Berkshire Hathaway’s charismatic CEO, Warren Buffett, assured state utility regulators this week that his multi-billion-dollar conglomerate is in the energy utility business for the long haul and views the sector as a steady source of income — not an extraordinary one.

Speaking at a national meeting of state regulatory commissioners in Miami on Monday, Buffett also expressed reservations about past utility deregulation because of its tendency to encourage merchant generators to shave reserve margins and keep markets tight in order to raise prices.

Meanwhile, in a filing with the Securities and Exchange Commission earlier this month, Berkshire Hathaway emphasize that it exercised “significant influence on the operations” of MidAmerican Energy Holdings Co. during 2005 through its investments in common and convertible preferred stock. Although it hasn’t guaranteed any of MidAmercian’s $16.4 billion in debt, it has made a “commitment that allows MidAmerican to request up to $3.5 billion of capital from Berkshire to pay its debt obligations or make investments in its regulated subsidiaries.”

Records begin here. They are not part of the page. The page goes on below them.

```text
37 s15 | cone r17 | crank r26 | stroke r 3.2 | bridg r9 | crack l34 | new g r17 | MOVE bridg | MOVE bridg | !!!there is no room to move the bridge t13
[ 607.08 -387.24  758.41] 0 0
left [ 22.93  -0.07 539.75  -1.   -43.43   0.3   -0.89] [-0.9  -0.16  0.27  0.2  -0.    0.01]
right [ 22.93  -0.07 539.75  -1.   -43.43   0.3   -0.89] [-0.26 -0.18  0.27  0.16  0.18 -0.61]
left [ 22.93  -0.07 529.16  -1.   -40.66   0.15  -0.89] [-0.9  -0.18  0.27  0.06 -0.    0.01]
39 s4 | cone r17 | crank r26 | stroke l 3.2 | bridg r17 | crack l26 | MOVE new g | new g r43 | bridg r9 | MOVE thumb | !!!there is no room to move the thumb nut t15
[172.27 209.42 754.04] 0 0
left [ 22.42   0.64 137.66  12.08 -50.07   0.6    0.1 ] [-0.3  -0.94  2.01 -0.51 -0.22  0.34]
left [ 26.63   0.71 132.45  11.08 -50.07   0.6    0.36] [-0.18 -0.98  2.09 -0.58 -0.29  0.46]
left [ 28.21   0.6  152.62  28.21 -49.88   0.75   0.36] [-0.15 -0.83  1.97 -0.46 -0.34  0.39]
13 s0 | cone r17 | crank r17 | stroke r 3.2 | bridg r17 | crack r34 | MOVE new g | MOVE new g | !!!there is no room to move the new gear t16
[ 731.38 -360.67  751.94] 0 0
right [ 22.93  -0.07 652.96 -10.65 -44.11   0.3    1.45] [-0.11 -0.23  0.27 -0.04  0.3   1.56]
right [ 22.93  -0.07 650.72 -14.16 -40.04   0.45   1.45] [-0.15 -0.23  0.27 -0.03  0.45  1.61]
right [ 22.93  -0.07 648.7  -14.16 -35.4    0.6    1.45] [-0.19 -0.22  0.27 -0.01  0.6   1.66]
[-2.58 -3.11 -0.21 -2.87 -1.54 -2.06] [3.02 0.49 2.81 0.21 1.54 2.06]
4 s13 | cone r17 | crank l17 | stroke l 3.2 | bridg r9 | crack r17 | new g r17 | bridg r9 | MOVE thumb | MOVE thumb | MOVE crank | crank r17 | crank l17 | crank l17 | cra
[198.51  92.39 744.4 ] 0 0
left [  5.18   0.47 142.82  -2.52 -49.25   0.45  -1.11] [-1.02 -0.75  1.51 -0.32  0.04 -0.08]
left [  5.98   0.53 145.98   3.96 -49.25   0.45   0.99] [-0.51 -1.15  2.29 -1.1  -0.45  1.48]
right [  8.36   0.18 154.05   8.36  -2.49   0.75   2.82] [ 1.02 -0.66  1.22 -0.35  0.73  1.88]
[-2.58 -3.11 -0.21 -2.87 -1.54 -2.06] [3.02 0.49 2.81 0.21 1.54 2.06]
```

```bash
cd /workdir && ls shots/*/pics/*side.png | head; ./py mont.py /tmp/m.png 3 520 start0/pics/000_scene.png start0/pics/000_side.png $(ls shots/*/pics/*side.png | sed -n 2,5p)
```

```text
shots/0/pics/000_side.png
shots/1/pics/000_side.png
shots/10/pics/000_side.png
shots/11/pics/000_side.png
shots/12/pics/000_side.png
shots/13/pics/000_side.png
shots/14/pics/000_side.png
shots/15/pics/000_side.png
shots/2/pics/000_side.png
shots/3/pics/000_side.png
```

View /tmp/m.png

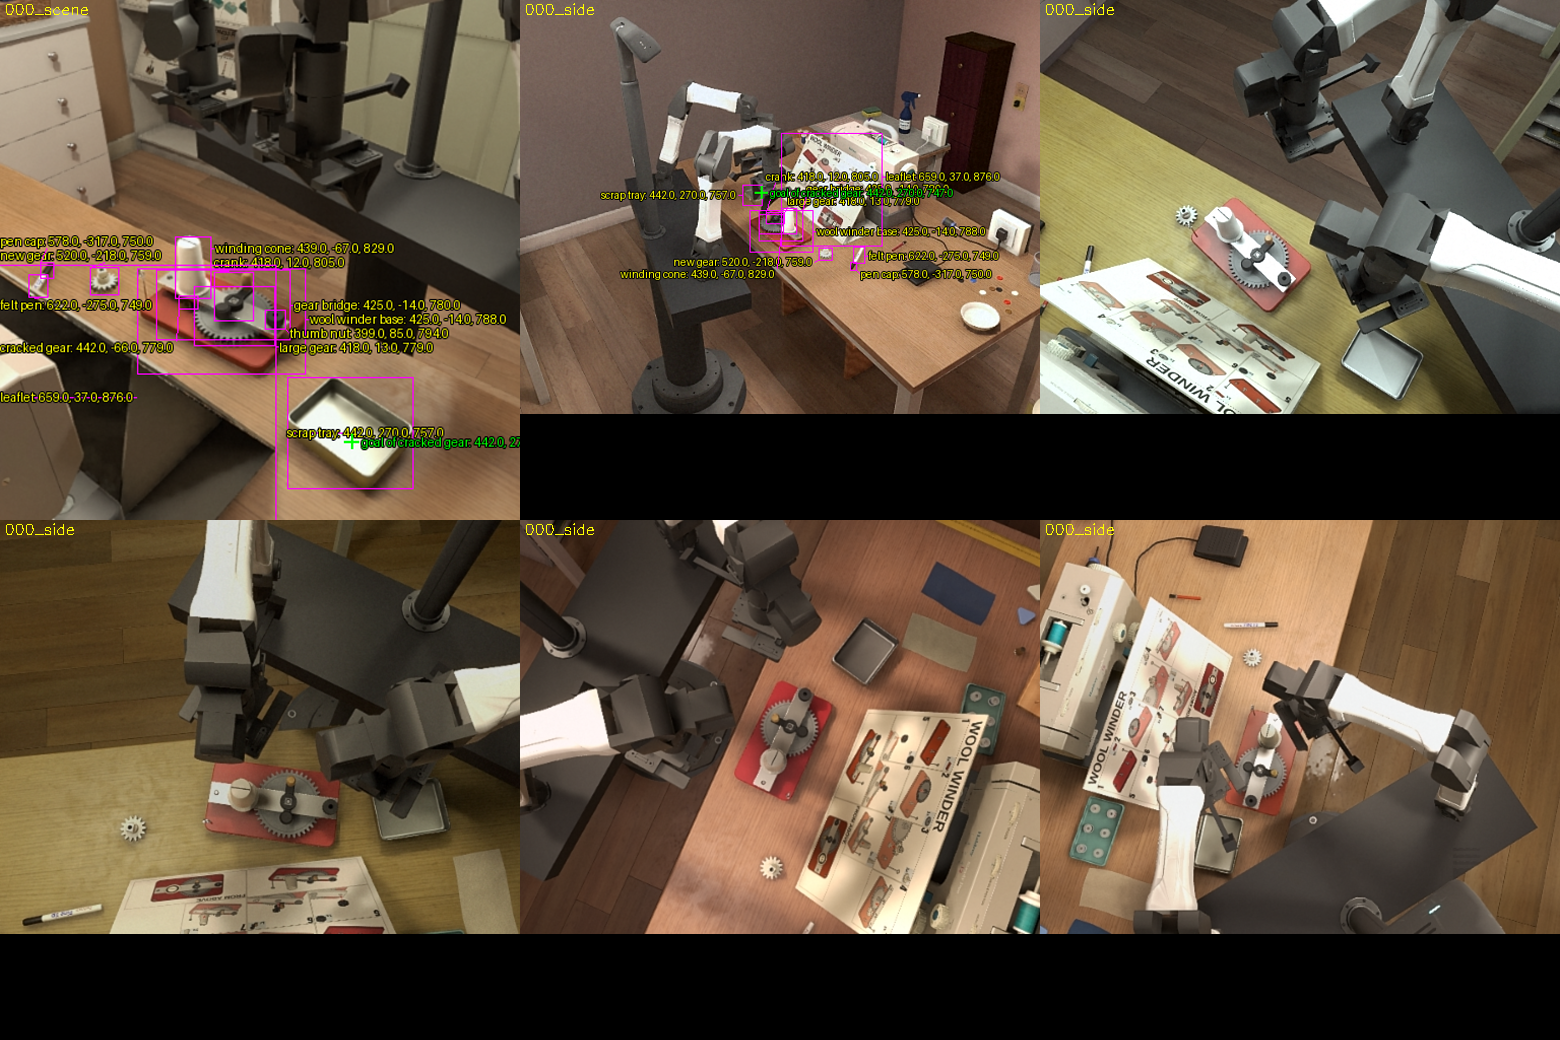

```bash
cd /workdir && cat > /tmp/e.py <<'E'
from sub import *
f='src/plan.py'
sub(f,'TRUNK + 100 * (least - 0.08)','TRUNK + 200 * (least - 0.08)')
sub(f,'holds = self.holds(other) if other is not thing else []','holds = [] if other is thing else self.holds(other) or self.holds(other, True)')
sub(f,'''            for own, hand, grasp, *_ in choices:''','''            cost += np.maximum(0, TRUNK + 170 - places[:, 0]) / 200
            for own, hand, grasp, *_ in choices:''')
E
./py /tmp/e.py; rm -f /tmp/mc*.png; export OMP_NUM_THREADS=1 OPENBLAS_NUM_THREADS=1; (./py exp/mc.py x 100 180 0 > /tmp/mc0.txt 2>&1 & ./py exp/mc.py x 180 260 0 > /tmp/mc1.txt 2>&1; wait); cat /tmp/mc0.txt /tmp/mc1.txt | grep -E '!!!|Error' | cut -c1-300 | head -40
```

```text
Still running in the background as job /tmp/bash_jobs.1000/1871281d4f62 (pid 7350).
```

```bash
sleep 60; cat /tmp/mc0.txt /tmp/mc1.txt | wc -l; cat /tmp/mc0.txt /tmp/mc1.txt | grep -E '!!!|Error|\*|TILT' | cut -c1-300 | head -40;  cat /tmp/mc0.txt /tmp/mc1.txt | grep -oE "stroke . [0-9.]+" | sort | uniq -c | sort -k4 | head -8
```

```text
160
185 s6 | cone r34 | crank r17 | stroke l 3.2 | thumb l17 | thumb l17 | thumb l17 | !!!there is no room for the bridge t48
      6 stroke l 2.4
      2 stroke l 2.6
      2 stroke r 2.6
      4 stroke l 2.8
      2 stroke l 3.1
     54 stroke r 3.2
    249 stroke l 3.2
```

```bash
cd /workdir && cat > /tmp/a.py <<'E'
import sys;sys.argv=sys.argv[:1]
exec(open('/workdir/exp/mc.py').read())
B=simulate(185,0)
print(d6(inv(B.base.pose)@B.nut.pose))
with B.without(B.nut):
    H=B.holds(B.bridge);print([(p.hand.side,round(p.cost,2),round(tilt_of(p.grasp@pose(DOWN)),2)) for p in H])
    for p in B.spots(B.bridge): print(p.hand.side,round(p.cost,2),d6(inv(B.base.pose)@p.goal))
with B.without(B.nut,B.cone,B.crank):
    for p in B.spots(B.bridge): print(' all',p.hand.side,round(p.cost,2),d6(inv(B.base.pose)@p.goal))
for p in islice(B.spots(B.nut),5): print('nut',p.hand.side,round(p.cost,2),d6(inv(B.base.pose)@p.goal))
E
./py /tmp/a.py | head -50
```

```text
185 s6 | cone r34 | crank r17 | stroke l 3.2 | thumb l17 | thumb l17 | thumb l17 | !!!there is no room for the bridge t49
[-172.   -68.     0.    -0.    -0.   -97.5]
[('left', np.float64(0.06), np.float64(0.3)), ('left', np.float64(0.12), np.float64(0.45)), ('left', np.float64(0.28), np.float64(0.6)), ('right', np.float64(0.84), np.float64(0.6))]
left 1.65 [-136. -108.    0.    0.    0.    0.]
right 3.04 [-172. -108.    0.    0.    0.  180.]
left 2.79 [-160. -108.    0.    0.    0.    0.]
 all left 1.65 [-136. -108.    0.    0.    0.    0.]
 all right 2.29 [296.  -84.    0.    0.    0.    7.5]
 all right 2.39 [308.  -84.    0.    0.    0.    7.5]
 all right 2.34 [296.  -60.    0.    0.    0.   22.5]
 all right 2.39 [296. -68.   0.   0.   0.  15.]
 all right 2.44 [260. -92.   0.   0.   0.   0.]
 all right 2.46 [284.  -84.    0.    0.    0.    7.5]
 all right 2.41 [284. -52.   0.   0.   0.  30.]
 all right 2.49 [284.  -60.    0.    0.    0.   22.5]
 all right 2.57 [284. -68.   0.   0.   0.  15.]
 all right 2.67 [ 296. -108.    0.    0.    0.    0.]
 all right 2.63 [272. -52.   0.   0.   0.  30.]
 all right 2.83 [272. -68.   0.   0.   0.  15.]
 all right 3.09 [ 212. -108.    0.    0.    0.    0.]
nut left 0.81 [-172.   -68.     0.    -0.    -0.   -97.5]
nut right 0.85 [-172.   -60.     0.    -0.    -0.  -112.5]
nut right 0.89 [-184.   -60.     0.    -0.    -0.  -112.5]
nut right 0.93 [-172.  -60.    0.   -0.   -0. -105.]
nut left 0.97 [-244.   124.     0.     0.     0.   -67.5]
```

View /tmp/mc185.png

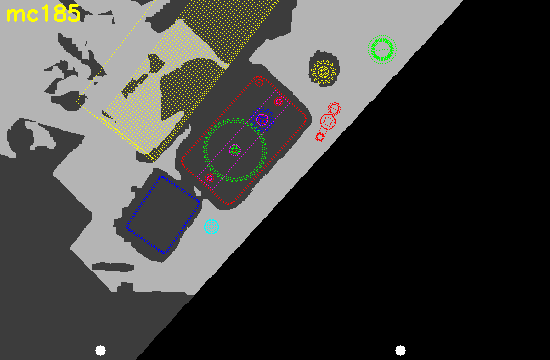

MidAmerican’s earnings totaled $155 million for the third quarter and $407 million for the first nine months this year. The completion in March of the $5.1 billion purchase of PacifiCorp’s six-state electric utility operations in the West doubled MidAmerican Energy Holdings’ property, plant, equipment and depreciation over the first nine months of this year. Property etc. nearly doubled from $18.5 billion the end of last year to $35.8 billion on Sept. 30. Similarly, depreciation hit $12.5 billion Sept. 30, compared to $6.6 billion on Dec. 31, 2005. Over the same nine months, MidAmerican’s overall debt rose from $10.2 billion to $16.4 billion as of Sept. 30.

MidAmerican acknowledged — as all major utilities must these days — that its utility operations are subject to many environmental laws, including several major federal acts, such as the Clean Air and Endangered Species Acts. “The Environmental Protection Agency has issued numerous rules regarding air quality,” the SEC filing said. “These laws and rules will likely impact the operation of [MidAmerican’s] generating facilities and will require them to either reduce emissions from those facilities through the installation of emission controls or purchase additional emission allowances, or some combination thereof.”

On climate change, MidAmerican said the outcome cannot be determine now on the ongoing debate between states, such as California, and the federal government, although it speculates that Congress may step in. In any event, MidAmerican said “adoption of stringent limits on greenhouse gas (GHG) emissions could significantly impact MidAmerican’s fossil-fueled facilities and, therefore, its results of operations.”

Since Buffett’s initial purchase several years ago, MidAmerican has acquired two natural gas interstate pipelines (Kern River and Northern Natural Gas), two multi-state utilities (PacifiCorp and Iowa-based MidAmerican Energy Co.), a national geothermal power plant developer based in California (CalEnergy Generation) and a United Kingdom-based electric utility (CE Electric UK).